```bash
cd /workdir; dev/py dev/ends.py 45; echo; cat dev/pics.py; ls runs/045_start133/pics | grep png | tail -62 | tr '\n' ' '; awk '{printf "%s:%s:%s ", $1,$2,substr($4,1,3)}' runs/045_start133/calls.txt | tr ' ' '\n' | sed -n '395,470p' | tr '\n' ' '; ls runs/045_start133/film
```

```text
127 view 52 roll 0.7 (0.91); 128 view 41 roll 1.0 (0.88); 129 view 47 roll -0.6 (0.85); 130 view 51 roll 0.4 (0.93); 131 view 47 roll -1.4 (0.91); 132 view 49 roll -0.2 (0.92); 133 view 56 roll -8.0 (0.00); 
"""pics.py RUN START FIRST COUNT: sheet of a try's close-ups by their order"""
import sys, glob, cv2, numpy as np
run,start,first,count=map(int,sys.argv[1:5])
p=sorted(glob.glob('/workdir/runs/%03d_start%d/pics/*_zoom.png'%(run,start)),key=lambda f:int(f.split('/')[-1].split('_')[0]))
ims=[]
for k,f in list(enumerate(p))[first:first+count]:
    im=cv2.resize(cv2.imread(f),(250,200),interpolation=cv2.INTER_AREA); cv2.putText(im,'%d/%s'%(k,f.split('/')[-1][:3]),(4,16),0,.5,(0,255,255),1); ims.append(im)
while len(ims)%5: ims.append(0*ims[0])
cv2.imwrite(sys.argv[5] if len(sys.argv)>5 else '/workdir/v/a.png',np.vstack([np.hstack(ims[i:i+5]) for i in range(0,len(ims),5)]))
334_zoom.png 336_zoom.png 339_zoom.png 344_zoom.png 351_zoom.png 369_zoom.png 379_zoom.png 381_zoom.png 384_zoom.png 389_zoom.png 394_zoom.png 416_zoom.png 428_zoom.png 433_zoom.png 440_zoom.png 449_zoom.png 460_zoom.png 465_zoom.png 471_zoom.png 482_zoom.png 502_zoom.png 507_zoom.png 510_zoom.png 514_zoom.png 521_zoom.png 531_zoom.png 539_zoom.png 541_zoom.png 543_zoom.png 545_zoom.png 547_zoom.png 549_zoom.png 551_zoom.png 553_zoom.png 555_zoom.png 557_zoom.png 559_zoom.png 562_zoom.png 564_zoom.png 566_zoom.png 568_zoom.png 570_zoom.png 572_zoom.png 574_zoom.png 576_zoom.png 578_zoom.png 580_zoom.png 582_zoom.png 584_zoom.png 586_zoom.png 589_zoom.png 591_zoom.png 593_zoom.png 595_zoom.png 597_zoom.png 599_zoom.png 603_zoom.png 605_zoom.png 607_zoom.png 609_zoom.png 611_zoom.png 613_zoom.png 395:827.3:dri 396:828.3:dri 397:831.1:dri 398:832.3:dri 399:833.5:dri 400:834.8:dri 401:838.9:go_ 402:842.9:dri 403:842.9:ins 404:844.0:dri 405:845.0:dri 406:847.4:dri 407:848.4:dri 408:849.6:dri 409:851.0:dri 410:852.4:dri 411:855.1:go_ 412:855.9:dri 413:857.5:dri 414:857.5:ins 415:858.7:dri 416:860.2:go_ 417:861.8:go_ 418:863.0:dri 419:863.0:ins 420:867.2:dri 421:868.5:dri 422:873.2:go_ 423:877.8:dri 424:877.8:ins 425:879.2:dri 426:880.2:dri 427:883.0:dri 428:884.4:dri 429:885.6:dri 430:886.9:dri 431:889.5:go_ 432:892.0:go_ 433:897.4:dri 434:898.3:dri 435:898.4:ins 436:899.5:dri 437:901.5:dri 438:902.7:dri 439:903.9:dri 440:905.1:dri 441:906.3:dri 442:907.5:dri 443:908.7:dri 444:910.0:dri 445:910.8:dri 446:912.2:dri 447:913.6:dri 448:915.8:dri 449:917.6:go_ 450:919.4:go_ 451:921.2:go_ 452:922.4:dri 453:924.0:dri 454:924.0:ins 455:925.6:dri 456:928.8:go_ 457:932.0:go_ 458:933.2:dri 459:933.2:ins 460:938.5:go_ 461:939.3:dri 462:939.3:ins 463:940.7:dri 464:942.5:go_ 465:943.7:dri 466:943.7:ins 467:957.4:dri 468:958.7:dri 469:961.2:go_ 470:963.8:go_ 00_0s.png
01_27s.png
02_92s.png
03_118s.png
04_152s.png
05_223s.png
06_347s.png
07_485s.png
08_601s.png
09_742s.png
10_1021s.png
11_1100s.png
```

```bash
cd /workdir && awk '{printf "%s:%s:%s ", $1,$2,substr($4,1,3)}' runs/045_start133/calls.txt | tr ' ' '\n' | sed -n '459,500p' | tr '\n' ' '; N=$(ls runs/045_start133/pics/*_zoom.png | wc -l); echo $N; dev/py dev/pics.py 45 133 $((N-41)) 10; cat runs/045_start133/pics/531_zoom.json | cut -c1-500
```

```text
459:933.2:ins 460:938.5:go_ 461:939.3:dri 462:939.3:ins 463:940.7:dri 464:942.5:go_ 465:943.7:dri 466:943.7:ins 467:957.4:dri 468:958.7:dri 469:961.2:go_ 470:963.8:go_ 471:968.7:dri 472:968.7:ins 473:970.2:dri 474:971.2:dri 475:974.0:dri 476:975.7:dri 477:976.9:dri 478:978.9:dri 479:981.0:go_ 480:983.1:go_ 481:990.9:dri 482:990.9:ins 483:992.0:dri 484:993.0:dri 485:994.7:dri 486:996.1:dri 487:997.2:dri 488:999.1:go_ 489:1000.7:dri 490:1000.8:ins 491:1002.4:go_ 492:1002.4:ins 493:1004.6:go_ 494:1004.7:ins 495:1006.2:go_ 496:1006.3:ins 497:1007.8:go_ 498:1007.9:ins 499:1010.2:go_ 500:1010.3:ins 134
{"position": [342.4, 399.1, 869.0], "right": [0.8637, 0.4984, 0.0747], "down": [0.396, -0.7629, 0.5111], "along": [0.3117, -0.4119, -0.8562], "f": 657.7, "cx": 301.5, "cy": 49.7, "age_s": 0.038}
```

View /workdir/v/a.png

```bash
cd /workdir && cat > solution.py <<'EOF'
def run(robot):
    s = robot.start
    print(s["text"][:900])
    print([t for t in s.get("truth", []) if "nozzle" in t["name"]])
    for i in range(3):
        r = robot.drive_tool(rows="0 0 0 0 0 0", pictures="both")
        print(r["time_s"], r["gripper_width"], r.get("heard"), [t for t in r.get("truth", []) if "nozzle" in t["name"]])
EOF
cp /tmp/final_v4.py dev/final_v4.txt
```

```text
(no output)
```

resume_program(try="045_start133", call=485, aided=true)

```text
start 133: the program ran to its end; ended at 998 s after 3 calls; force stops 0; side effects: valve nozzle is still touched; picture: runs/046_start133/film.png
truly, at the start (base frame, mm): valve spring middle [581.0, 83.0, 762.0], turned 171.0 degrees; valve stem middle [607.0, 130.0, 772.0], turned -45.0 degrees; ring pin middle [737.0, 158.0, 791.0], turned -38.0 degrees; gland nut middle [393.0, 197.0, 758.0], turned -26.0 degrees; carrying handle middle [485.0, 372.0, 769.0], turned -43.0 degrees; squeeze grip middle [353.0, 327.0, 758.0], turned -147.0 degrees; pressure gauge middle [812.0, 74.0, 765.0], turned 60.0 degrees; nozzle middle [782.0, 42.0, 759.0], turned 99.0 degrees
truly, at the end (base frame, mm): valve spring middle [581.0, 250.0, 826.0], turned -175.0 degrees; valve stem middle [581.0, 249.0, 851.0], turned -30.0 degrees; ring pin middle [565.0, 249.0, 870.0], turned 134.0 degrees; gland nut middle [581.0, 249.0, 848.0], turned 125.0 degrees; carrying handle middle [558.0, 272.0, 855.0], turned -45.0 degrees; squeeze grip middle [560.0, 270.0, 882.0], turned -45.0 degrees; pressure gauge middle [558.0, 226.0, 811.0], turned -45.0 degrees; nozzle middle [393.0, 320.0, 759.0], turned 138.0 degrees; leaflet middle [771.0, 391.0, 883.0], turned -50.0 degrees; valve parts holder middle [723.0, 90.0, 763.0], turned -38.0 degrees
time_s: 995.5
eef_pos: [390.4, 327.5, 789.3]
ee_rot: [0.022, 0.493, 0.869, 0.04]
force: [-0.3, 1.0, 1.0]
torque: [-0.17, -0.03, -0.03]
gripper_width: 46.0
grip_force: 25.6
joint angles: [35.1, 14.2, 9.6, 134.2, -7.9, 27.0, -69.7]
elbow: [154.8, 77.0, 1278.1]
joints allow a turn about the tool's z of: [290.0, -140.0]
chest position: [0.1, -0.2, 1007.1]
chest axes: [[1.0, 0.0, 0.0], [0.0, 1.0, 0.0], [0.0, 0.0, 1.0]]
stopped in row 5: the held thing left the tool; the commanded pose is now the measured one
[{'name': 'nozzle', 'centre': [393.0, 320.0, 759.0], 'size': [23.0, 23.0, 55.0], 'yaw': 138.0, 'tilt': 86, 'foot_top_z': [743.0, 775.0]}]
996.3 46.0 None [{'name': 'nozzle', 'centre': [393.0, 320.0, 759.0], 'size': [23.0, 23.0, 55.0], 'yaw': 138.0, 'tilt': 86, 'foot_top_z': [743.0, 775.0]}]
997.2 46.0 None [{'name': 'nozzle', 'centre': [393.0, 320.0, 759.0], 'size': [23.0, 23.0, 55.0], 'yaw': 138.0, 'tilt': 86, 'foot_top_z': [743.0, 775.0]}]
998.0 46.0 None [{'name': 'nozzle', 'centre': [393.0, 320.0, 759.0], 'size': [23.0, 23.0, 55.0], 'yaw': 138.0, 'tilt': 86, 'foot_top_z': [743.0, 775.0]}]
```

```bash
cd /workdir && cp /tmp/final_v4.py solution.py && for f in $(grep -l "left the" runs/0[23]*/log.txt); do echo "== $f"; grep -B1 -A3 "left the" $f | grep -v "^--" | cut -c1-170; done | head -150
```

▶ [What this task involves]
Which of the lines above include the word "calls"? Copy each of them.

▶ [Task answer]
cd /workdir; dev/py dev/ends.py 45; echo; cat dev/pics.py; ls runs/045_start133/pics | grep png | tail -62 | tr '\n' ' '; awk '{printf "%s:%s:%s ", $1,$2,substr($4,1,3)}' runs/045_start133/calls.txt | tr ' ' '\n' | sed -n '395,470p' | tr '\n' ' '; ls runs/045_start133/film
cd /workdir && awk '{printf "%s:%s:%s ", $1,$2,substr($4,1,3)}' runs/045_start133/calls.txt | tr ' ' '\n' | sed -n '459,500p' | tr '\n' ' '; N=$(ls runs/045_start133/pics/*_zoom.png | wc -l); echo $N; dev/py dev/pics.py 45 133 $((N-41)) 10; cat runs/045_start133/pics/531_zoom.json | cut -c1-500
start 133: the program ran to its end; ended at 998 s after 3 calls; force stops 0; side effects: valve nozzle is still touched; picture: runs/046_start133/film.png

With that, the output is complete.